The Court determined that the proposed commercial speech would be constitutionally protected, and that the government’s interest in regulating the speech (responsible consumption, combat underage drinking, and maintaining an orderly marketplace) is legitimate.  In analyzing whether the regulations directly advance the government’s claimed interest, the Court noted that Plaintiffs would not have challenged the regulations and statute unless they believed that sales would increase if the regulations were lifted.  Basically, restrictions on discount alcohol advertising will alleviate the harms raised by the government.

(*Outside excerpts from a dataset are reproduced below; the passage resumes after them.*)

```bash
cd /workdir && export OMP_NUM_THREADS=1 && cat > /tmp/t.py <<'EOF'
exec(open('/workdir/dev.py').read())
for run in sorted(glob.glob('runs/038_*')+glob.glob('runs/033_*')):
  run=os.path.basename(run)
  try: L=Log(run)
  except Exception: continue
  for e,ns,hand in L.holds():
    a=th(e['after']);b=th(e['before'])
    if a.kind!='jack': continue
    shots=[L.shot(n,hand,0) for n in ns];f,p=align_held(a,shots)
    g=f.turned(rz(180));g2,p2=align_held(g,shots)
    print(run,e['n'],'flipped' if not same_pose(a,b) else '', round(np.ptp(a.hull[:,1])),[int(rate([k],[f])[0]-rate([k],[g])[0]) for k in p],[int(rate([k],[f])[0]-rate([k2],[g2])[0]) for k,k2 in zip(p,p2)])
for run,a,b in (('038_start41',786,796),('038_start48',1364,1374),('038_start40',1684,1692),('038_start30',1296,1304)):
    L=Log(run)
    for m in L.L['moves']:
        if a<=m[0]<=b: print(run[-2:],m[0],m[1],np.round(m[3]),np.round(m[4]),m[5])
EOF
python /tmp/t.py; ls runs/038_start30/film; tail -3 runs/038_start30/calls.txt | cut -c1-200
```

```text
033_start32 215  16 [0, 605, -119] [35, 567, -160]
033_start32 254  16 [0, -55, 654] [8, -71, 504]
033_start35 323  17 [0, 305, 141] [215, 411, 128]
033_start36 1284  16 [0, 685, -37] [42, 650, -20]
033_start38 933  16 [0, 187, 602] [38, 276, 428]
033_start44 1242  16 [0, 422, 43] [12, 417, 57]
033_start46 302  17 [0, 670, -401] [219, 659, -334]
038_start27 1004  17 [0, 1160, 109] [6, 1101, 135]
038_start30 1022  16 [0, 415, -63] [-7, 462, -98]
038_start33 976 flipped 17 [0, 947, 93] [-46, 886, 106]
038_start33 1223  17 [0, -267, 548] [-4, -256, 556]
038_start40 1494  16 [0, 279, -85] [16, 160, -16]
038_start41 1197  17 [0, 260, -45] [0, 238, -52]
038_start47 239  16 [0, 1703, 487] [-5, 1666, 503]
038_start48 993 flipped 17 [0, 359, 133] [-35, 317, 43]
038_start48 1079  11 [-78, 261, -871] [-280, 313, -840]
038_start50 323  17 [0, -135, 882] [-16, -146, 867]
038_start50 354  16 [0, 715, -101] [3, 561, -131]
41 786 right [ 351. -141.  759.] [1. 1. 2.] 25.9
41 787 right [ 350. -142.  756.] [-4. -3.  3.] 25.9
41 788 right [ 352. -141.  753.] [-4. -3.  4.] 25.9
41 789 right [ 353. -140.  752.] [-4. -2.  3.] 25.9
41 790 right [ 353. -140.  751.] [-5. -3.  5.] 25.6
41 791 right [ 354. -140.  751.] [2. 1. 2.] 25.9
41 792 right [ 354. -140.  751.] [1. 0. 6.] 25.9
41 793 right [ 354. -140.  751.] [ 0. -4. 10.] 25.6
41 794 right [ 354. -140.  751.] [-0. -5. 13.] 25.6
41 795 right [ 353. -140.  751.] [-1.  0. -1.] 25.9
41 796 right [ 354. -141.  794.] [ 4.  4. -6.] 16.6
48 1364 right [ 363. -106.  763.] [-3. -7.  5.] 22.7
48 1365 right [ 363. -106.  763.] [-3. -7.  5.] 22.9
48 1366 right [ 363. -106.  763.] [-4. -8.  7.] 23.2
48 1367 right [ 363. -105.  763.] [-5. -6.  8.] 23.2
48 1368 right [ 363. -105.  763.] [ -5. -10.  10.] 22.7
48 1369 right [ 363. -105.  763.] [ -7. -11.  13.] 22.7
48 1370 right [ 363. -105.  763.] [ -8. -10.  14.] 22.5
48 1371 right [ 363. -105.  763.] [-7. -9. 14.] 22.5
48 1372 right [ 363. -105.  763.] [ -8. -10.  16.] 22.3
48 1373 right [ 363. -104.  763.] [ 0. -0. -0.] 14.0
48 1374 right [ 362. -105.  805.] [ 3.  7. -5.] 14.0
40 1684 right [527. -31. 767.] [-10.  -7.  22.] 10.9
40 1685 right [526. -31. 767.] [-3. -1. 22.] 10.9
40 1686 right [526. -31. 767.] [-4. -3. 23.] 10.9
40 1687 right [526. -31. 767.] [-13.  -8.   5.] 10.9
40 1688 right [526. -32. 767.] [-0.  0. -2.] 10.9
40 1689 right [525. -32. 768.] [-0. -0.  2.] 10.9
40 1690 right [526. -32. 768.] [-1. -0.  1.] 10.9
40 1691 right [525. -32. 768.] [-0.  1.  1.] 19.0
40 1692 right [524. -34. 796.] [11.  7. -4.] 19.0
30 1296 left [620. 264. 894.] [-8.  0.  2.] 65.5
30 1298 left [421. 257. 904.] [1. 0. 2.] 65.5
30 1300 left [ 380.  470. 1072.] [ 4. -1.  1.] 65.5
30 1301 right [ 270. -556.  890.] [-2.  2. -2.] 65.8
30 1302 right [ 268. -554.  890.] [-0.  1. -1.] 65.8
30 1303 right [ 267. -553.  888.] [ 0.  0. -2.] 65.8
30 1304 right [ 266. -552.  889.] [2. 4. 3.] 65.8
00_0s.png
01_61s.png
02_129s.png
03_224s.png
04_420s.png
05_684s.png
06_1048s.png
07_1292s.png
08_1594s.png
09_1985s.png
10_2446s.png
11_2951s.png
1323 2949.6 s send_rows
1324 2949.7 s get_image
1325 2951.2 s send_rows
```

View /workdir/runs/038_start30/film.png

However, the Court acknowledged that it was not clear from the record if there is a reason why manufacturers of intoxicating liquor other than beer are wine are treated differently in 11 CSR 70-2.240(5)(G), and it instructed the parties to further brief the issue.  In all other respects, though, the Court found that the Defendants established that the regulations directly advance the government’s interests.

The Court also found that the regulations have a reasonable fit to the harms they seek to alleviate.  And, therefore, the Court denied Plaintiff’s motion for summary judgment as to the two regulations, and granted Defendants’ motion to dismiss as to all claims related to the two regulations, with the exception of the issue related to 11 CSR 70-2.240(5)(G)’s treatment of manufacturers of intoxicating liquor other than beer or wine.

With regard to § 311.070.4(10), RSMo, Plaintiffs argued that it directs the content of advertising.  The Court determined otherwise, and stated that the statute is not compelled advertising but should be considered a limited allowance for some advertising paid for by producers or wholesalers that mentions the names of retailers.  As such, the Court denied Plaintiffs’ motion for summary judgment as to the statute, and granted Defendants’ motion to dismiss, as well.

In summary, Plaintiffs’ motion for summary judgment was denied, and all claims were dismissed with the exception of the sub-issue of 11 CSR 70-2.240(5)(G)’s disparate treatment of manufacturers of intoxicating liquor other than beer or wine, which shall be addressed by the parties in briefs filed by April 17, 2015.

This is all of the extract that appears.